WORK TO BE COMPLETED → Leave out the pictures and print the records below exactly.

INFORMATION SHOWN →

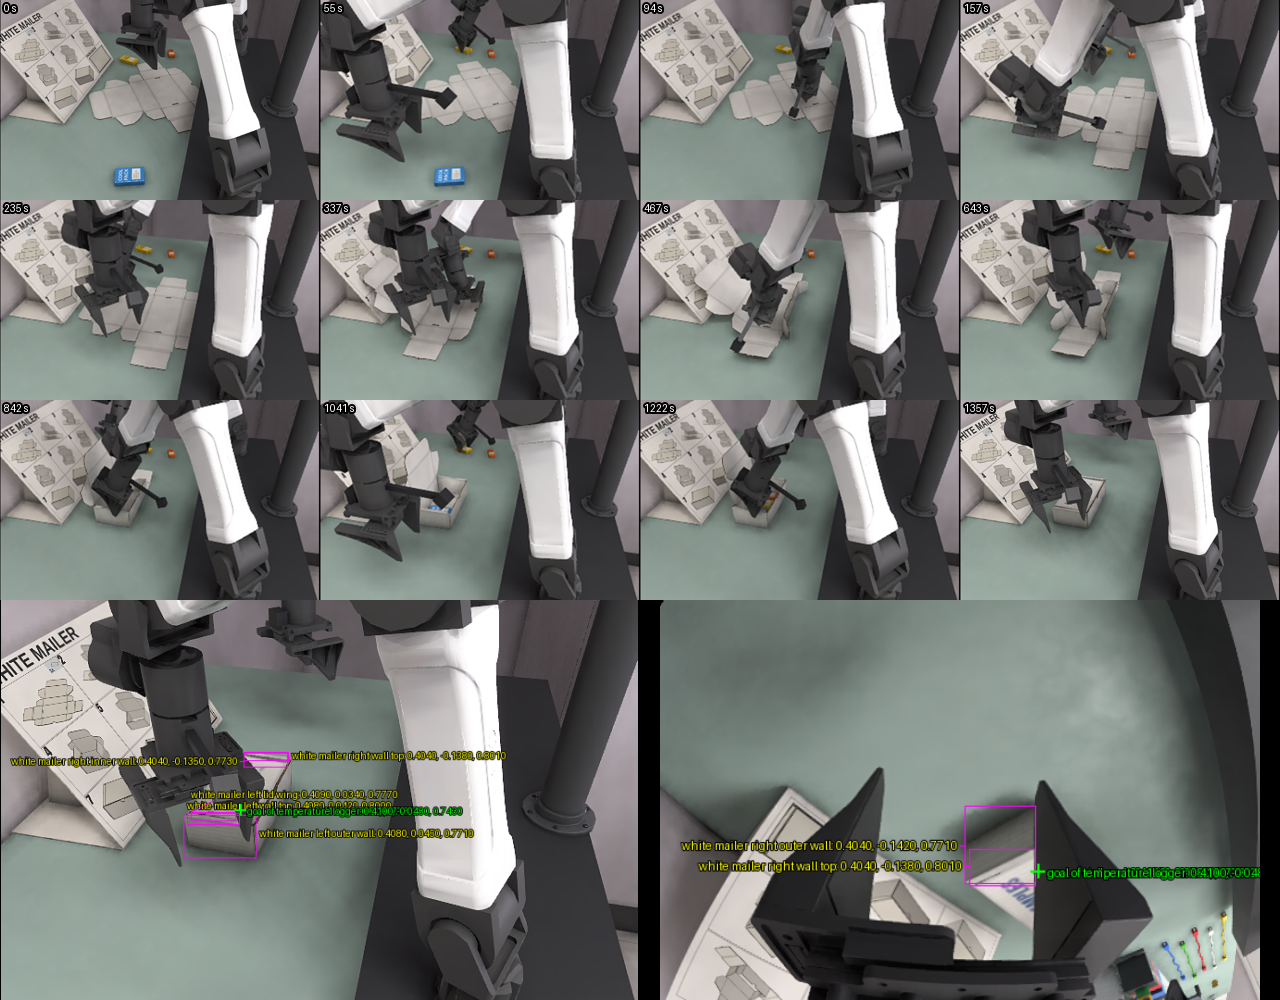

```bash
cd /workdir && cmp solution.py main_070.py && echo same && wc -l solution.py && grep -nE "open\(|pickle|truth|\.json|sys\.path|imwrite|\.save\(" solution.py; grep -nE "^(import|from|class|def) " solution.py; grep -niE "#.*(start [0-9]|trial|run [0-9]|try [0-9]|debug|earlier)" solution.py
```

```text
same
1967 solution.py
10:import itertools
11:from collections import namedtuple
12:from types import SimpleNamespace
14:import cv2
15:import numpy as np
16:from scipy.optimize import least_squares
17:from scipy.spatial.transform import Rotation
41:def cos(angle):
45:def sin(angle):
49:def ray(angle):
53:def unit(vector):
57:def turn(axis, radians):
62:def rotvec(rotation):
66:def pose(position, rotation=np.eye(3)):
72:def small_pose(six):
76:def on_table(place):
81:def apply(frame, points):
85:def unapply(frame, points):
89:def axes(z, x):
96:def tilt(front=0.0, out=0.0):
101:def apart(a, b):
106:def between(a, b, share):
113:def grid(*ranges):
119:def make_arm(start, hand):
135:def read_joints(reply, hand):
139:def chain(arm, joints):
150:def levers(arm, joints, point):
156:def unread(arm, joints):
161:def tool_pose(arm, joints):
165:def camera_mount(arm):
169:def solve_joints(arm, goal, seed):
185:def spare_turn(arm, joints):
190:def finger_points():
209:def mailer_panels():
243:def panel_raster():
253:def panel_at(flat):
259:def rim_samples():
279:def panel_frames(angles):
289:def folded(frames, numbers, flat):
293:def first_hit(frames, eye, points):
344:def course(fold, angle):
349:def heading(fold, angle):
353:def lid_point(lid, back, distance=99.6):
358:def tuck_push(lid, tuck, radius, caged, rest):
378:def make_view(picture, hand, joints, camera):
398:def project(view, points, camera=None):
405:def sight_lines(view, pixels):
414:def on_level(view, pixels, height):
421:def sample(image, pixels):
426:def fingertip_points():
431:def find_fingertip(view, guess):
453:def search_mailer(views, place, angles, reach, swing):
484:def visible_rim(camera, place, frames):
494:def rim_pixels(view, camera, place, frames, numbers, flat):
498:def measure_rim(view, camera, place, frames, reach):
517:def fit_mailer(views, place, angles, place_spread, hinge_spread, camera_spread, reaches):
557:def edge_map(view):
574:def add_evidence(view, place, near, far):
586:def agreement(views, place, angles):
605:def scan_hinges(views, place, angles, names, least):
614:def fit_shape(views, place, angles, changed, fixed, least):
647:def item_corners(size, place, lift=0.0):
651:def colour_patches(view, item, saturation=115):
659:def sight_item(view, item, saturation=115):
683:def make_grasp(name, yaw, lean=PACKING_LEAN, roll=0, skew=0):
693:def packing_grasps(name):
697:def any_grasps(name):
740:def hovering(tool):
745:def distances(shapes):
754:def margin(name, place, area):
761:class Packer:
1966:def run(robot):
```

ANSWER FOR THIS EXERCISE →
```bash
cd /workdir && cmp solution.py main_070.py && echo same && wc -l solution.py && grep -nE "open\(|pickle|truth|\.json|sys\.path|imwrite|\.save\(" solution.py; grep -nE "^(import|from|class|def) " solution.py; grep -niE "#.*(start [0-9]|trial|run [0-9]|try [0-9]|debug|earlier)" solution.py
```

```text
same
1967 solution.py
10:import itertools
11:from collections import namedtuple
12:from types import SimpleNamespace
14:import cv2
15:import numpy as np
16:from scipy.optimize import least_squares
17:from scipy.spatial.transform import Rotation
41:def cos(angle):
45:def sin(angle):
49:def ray(angle):
53:def unit(vector):
57:def turn(axis, radians):
62:def rotvec(rotation):
66:def pose(position, rotation=np.eye(3)):
72:def small_pose(six):
76:def on_table(place):
81:def apply(frame, points):
85:def unapply(frame, points):
89:def axes(z, x):
96:def tilt(front=0.0, out=0.0):
101:def apart(a, b):
106:def between(a, b, share):
113:def grid(*ranges):
119:def make_arm(start, hand):
135:def read_joints(reply, hand):
139:def chain(arm, joints):
150:def levers(arm, joints, point):
156:def unread(arm, joints):
161:def tool_pose(arm, joints):
165:def camera_mount(arm):
169:def solve_joints(arm, goal, seed):
185:def spare_turn(arm, joints):
190:def finger_points():
209:def mailer_panels():
243:def panel_raster():
253:def panel_at(flat):
259:def rim_samples():
279:def panel_frames(angles):
289:def folded(frames, numbers, flat):
293:def first_hit(frames, eye, points):
344:def course(fold, angle):
349:def heading(fold, angle):
353:def lid_point(lid, back, distance=99.6):
358:def tuck_push(lid, tuck, radius, caged, rest):
378:def make_view(picture, hand, joints, camera):
398:def project(view, points, camera=None):
405:def sight_lines(view, pixels):
414:def on_level(view, pixels, height):
421:def sample(image, pixels):
426:def fingertip_points():
431:def find_fingertip(view, guess):
453:def search_mailer(views, place, angles, reach, swing):
484:def visible_rim(camera, place, frames):
494:def rim_pixels(view, camera, place, frames, numbers, flat):
498:def measure_rim(view, camera, place, frames, reach):
517:def fit_mailer(views, place, angles, place_spread, hinge_spread, camera_spread, reaches):
557:def edge_map(view):
574:def add_evidence(view, place, near, far):
586:def agreement(views, place, angles):
605:def scan_hinges(views, place, angles, names, least):
614:def fit_shape(views, place, angles, changed, fixed, least):
647:def item_corners(size, place, lift=0.0):
651:def colour_patches(view, item, saturation=115):
659:def sight_item(view, item, saturation=115):
683:def make_grasp(name, yaw, lean=PACKING_LEAN, roll=0, skew=0):
693:def packing_grasps(name):
697:def any_grasps(name):
740:def hovering(tool):
745:def distances(shapes):
754:def margin(name, place, area):
761:class Packer:
1966:def run(robot):
```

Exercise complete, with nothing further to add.